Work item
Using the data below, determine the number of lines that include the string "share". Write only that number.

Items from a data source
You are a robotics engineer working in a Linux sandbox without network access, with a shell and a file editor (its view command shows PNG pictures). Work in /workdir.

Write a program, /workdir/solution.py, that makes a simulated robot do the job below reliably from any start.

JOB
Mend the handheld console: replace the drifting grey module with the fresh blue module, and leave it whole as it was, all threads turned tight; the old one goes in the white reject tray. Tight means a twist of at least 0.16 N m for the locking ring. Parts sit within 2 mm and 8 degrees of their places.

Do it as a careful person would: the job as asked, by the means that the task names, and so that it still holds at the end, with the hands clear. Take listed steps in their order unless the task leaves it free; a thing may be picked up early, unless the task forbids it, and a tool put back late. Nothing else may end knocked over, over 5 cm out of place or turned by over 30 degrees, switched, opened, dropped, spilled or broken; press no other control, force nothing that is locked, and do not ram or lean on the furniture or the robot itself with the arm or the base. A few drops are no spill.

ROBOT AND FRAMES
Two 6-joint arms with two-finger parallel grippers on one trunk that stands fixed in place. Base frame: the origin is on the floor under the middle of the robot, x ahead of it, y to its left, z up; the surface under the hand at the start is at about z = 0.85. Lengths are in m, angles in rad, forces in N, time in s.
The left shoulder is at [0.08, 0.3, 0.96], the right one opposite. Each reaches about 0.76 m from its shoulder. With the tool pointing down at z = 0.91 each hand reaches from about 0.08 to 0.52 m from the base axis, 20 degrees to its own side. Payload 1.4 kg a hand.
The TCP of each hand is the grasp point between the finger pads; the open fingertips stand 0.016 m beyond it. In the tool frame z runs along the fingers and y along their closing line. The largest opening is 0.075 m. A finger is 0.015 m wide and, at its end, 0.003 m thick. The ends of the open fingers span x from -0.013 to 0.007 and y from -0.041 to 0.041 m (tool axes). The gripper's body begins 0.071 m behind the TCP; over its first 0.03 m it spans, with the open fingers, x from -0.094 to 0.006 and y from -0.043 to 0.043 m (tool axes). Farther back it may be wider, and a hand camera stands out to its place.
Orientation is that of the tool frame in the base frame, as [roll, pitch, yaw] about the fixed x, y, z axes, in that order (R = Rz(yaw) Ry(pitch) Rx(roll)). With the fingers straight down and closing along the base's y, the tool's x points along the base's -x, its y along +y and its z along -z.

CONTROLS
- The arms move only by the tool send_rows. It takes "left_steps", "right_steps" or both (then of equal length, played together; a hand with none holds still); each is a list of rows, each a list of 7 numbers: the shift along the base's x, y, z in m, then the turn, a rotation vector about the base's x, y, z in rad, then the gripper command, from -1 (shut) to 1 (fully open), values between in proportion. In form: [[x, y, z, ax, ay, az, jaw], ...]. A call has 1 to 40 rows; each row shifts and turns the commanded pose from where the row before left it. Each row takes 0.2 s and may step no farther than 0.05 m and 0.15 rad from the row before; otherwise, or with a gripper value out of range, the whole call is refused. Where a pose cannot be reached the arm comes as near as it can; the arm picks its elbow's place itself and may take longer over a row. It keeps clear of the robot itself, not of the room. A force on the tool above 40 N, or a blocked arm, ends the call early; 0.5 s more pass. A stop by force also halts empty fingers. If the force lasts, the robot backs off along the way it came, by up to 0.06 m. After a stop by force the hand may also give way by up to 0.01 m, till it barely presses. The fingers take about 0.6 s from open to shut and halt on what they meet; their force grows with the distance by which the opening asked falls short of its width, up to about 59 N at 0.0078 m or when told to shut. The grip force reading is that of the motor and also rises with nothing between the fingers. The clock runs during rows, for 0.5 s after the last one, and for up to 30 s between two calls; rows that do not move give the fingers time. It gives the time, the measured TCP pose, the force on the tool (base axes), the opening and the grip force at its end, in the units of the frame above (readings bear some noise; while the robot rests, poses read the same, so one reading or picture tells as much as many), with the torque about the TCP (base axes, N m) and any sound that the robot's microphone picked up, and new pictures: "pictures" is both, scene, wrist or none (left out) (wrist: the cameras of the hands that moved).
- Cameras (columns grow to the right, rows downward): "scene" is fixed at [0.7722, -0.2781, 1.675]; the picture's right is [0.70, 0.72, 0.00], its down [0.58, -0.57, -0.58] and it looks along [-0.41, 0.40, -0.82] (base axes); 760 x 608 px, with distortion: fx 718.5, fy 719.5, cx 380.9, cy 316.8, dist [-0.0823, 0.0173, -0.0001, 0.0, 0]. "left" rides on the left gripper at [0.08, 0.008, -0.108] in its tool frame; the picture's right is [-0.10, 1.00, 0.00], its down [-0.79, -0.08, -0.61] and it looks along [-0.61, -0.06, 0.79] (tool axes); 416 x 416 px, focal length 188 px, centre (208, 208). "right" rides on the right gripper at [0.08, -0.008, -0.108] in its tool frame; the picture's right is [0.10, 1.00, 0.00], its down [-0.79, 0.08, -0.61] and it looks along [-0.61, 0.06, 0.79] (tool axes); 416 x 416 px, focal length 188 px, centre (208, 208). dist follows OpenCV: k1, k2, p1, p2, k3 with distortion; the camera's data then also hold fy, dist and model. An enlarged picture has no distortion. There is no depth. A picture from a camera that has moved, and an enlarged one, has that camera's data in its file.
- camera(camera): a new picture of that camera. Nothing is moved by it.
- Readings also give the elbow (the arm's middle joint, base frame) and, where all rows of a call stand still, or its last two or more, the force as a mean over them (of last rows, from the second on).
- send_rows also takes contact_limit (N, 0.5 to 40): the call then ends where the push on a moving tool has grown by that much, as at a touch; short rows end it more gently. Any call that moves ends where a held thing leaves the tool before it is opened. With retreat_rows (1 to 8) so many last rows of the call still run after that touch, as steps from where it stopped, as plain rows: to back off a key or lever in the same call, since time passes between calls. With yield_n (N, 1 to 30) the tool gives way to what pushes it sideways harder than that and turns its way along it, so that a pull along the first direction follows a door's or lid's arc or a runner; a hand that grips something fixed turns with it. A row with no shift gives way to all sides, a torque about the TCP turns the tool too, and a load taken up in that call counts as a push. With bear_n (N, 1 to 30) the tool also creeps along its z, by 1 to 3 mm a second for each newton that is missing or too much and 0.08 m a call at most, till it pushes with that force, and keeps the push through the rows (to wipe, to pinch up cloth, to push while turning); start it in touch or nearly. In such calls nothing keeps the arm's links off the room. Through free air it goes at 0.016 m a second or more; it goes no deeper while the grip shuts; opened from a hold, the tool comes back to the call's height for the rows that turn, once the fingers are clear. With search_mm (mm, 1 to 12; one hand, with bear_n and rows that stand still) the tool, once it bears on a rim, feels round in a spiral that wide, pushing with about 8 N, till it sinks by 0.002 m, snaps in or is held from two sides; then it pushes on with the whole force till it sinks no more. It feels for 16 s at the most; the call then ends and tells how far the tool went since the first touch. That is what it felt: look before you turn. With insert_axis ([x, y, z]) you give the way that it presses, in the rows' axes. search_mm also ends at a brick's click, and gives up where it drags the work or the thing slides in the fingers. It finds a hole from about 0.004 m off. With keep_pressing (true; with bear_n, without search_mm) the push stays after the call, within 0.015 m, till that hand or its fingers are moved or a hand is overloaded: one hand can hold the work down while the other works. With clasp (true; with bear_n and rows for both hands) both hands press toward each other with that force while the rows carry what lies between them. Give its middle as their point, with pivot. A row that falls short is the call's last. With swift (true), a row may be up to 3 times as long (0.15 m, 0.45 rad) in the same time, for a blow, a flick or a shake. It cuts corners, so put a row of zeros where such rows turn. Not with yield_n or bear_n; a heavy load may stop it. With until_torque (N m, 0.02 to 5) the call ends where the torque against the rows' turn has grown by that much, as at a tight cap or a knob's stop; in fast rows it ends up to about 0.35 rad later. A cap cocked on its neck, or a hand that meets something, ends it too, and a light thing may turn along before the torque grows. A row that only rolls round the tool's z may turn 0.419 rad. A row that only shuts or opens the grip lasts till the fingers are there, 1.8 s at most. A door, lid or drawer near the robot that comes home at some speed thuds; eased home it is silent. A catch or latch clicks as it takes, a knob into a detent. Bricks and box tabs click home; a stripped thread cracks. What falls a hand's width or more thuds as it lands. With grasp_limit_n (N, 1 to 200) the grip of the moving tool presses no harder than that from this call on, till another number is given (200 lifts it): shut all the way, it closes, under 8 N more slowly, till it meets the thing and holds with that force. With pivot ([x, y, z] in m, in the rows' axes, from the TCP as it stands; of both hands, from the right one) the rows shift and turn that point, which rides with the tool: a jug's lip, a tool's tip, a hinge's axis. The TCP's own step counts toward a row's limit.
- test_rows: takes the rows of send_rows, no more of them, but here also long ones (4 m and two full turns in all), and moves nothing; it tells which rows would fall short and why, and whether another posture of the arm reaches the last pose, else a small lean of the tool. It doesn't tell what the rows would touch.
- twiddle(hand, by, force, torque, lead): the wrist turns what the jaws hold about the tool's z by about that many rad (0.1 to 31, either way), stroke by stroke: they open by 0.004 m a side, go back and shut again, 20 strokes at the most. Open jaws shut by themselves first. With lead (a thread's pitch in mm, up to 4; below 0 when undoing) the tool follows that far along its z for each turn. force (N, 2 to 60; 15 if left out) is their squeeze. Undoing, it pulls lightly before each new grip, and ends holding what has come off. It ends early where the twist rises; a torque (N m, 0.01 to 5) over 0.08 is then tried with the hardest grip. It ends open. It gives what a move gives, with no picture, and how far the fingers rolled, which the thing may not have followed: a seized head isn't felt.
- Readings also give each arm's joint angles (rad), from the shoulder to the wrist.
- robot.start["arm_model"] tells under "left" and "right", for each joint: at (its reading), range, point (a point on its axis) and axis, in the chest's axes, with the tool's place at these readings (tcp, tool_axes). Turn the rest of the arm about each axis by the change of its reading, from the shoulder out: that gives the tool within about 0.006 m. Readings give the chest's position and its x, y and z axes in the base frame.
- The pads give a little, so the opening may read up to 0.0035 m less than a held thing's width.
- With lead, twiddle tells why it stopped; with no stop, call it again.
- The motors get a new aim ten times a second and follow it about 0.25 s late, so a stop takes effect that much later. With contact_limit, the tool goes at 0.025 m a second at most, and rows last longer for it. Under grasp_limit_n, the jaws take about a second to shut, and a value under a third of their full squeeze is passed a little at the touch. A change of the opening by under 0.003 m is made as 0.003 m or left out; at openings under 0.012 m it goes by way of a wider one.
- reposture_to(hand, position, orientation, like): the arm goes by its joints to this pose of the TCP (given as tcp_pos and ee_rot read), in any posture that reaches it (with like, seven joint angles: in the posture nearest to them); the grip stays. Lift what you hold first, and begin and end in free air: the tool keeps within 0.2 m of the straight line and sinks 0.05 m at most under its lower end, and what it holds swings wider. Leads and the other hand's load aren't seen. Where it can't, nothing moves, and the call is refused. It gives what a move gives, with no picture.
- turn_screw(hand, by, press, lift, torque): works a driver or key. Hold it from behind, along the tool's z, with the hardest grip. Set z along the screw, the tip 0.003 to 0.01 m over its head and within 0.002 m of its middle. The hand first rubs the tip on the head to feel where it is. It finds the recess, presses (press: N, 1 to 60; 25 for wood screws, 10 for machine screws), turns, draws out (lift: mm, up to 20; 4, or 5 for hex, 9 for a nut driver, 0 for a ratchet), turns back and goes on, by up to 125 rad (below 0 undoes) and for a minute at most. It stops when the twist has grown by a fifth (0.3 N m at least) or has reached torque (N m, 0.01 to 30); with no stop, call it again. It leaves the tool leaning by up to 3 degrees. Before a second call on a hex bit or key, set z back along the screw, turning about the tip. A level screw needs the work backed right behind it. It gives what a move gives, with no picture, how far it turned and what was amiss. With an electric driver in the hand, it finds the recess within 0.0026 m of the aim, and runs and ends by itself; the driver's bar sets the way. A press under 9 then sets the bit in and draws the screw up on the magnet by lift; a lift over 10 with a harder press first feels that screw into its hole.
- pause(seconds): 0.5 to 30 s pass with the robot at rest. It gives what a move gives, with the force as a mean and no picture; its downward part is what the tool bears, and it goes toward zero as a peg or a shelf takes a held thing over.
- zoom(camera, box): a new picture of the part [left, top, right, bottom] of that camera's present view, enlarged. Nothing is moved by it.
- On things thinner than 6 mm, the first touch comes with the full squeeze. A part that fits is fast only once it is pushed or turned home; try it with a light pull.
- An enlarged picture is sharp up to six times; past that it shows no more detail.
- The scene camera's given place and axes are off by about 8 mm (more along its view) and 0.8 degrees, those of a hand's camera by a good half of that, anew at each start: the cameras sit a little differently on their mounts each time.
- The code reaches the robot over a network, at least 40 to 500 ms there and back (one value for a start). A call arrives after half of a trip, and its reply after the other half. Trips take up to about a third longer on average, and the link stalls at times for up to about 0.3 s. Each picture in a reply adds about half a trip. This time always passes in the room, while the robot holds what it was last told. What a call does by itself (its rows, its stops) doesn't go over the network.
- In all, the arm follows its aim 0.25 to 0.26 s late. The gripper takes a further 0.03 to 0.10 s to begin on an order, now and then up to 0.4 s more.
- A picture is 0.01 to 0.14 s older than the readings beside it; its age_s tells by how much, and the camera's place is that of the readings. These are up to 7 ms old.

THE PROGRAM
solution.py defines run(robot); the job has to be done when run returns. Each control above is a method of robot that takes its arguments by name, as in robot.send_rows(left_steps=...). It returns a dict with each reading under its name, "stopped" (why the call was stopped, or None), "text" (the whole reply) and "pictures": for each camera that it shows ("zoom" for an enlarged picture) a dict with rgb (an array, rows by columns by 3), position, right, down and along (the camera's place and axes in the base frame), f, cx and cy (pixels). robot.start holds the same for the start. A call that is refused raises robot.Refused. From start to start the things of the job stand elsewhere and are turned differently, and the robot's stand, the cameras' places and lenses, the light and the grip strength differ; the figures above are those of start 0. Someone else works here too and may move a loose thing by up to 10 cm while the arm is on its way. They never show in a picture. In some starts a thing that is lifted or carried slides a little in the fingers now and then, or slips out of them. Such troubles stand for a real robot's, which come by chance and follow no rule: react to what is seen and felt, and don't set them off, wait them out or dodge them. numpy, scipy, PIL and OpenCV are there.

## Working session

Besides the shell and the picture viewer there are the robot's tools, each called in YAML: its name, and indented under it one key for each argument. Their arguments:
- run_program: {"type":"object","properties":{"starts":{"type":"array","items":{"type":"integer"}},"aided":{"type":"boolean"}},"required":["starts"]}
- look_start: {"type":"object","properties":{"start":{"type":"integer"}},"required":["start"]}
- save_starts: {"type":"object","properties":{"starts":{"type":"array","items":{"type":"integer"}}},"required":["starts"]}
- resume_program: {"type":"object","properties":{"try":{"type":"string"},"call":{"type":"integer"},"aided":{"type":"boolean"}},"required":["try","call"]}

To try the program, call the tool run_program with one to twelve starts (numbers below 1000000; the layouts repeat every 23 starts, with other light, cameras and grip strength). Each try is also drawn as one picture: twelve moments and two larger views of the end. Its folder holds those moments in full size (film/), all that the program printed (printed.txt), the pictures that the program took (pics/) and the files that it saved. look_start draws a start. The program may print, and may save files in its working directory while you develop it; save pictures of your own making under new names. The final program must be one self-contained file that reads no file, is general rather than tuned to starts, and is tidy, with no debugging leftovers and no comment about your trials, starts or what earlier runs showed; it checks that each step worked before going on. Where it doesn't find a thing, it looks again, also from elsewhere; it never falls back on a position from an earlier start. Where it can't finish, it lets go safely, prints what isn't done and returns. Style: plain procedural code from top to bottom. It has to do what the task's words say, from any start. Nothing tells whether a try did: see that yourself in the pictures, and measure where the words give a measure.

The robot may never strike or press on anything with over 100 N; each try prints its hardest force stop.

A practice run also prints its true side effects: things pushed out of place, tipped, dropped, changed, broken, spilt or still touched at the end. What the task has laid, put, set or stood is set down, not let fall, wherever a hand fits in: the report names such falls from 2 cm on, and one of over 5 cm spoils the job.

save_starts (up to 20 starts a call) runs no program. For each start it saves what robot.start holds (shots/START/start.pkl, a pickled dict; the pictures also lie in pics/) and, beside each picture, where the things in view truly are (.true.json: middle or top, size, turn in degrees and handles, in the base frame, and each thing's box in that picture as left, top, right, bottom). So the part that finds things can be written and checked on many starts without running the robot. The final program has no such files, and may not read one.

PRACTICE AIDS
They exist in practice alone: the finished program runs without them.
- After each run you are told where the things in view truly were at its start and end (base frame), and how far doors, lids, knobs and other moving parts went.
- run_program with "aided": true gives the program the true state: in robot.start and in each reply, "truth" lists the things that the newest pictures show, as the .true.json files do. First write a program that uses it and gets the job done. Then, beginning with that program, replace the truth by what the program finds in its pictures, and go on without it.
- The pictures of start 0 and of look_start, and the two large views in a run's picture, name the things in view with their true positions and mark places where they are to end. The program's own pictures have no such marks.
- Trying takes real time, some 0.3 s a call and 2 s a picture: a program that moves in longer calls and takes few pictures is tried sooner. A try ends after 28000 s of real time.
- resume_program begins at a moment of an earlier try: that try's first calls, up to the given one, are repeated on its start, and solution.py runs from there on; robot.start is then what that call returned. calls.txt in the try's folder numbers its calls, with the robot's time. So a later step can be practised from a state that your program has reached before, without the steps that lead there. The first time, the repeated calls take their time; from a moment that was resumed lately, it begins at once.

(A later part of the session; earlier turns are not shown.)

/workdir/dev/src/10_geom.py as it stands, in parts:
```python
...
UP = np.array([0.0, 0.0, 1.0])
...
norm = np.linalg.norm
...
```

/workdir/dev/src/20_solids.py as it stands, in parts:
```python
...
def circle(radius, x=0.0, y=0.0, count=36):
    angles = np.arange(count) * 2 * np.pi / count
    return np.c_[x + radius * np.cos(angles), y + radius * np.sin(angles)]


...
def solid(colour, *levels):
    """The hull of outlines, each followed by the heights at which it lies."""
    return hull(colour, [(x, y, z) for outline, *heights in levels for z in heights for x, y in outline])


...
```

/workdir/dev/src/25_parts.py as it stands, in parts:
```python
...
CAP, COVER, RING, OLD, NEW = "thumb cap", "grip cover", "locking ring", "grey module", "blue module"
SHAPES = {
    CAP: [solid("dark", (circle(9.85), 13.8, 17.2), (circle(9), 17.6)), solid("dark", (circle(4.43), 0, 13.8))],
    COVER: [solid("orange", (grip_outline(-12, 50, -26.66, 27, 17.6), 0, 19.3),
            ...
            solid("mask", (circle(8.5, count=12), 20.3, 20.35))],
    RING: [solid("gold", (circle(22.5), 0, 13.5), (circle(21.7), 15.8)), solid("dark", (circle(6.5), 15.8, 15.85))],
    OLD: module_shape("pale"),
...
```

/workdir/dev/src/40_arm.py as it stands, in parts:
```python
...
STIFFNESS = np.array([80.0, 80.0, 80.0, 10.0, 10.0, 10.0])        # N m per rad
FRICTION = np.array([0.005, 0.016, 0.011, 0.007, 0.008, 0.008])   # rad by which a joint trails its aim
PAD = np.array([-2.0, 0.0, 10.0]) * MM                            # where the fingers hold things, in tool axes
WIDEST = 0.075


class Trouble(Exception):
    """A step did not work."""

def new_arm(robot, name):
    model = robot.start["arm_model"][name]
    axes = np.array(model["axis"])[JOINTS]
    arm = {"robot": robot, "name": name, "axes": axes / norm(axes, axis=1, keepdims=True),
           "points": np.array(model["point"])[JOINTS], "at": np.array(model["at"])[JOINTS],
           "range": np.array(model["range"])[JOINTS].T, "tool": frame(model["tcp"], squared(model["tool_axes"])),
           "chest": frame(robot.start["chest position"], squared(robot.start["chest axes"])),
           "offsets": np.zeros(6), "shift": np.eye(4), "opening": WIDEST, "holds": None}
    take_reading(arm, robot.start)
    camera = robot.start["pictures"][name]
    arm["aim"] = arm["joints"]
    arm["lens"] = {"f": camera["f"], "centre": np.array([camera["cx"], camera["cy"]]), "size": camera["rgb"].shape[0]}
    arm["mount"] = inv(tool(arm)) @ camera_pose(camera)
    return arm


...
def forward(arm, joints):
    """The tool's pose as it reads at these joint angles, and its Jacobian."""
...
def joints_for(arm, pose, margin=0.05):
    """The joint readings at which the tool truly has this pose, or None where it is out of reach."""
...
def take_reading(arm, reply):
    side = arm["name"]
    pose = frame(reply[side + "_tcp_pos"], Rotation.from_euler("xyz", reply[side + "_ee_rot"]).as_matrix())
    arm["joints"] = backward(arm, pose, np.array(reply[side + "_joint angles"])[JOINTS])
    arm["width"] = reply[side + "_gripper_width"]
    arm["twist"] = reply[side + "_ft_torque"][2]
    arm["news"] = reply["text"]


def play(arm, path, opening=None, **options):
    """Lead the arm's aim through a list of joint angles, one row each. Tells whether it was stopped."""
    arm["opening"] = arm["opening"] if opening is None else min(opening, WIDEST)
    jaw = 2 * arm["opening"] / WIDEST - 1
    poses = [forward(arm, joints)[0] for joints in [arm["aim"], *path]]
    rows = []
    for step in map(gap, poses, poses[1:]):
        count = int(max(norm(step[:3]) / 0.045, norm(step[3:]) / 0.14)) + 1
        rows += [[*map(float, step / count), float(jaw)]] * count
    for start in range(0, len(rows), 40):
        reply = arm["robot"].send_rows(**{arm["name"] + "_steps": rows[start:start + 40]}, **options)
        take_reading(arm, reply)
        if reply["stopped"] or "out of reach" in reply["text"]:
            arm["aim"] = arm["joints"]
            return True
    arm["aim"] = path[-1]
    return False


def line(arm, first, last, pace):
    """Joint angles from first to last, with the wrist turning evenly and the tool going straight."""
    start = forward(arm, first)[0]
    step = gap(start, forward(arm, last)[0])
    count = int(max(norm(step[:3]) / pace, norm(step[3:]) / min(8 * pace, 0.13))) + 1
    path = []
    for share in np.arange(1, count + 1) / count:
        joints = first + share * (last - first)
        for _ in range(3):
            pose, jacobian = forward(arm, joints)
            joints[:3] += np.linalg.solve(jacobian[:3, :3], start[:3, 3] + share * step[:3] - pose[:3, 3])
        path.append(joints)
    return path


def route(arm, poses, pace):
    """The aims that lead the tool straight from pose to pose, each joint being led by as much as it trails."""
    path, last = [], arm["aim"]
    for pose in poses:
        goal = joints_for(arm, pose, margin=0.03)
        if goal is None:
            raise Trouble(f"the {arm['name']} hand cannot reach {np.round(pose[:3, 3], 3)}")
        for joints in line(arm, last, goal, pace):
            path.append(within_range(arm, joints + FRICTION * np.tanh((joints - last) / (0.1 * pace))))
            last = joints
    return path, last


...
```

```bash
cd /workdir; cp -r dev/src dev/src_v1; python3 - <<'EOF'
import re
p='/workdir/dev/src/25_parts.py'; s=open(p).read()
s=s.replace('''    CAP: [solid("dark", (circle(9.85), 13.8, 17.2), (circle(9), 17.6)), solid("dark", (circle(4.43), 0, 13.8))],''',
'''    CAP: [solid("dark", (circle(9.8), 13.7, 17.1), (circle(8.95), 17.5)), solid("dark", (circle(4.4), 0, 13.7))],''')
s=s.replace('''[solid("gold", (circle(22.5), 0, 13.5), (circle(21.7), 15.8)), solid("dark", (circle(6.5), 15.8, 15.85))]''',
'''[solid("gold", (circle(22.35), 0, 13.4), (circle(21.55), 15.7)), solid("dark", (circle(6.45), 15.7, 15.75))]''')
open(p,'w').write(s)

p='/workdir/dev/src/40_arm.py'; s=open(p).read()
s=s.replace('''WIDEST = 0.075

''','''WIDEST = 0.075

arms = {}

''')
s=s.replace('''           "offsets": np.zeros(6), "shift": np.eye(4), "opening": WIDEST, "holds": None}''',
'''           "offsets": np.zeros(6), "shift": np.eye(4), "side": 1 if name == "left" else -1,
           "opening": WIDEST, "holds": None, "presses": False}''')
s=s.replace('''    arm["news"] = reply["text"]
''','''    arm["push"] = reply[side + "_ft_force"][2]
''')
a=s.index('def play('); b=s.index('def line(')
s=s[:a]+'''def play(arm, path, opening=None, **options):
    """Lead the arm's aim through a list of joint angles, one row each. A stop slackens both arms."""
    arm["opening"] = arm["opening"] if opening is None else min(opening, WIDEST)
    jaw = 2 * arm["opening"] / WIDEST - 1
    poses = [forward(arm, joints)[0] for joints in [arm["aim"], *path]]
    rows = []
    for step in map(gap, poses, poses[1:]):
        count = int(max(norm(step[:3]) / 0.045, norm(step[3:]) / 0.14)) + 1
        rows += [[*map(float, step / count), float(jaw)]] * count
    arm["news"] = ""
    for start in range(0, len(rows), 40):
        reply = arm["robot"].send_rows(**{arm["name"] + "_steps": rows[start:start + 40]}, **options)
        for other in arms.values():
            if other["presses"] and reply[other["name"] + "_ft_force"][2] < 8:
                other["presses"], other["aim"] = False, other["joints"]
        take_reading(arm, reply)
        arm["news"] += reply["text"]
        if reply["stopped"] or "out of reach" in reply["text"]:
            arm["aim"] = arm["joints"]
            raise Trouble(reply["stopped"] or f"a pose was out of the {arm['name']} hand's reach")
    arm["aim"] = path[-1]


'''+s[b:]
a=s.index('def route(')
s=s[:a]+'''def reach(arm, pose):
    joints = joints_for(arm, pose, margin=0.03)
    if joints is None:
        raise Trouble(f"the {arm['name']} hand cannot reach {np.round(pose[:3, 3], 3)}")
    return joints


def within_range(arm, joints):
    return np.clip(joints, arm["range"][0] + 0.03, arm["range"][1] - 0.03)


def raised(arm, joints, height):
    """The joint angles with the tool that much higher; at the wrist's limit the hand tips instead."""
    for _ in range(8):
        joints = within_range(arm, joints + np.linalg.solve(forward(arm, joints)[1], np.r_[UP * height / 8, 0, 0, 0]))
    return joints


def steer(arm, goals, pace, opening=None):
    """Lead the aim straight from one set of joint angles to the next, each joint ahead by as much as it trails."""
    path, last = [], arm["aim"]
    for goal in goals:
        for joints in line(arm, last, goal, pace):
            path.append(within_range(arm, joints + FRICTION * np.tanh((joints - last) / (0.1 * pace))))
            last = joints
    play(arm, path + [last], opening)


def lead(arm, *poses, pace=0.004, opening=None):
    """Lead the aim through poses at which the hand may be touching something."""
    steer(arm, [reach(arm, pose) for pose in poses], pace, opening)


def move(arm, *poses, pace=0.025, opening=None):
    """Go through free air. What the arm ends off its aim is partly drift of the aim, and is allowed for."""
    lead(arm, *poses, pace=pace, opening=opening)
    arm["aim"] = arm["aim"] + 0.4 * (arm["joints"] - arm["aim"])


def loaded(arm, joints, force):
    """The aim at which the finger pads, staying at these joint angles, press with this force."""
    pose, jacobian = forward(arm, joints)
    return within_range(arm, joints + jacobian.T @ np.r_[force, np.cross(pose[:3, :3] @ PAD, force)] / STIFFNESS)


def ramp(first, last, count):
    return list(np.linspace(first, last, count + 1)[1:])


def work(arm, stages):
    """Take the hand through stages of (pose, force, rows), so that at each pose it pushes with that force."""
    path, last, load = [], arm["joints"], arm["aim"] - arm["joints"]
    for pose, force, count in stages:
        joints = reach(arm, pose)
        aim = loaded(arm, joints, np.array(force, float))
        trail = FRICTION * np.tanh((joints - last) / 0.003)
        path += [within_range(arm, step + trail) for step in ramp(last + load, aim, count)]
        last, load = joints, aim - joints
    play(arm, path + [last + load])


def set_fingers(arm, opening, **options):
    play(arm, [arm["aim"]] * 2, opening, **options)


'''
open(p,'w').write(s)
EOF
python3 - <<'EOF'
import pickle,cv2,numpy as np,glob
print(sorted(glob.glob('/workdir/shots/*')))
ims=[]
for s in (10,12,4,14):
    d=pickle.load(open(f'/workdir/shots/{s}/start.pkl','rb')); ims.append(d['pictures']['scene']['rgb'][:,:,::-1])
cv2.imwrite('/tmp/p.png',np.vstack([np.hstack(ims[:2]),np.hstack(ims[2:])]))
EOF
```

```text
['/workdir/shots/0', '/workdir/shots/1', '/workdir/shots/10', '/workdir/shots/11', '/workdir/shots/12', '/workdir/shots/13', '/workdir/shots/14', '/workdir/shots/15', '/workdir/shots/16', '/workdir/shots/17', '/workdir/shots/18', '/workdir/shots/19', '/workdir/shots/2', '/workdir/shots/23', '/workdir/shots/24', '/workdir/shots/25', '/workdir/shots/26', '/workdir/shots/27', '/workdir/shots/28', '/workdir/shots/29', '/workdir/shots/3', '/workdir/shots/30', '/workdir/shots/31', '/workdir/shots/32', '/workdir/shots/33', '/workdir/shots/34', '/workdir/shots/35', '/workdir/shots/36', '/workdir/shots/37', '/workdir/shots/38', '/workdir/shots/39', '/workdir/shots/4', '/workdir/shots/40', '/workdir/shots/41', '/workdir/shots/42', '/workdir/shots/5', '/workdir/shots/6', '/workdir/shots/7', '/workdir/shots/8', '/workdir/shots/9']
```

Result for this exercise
3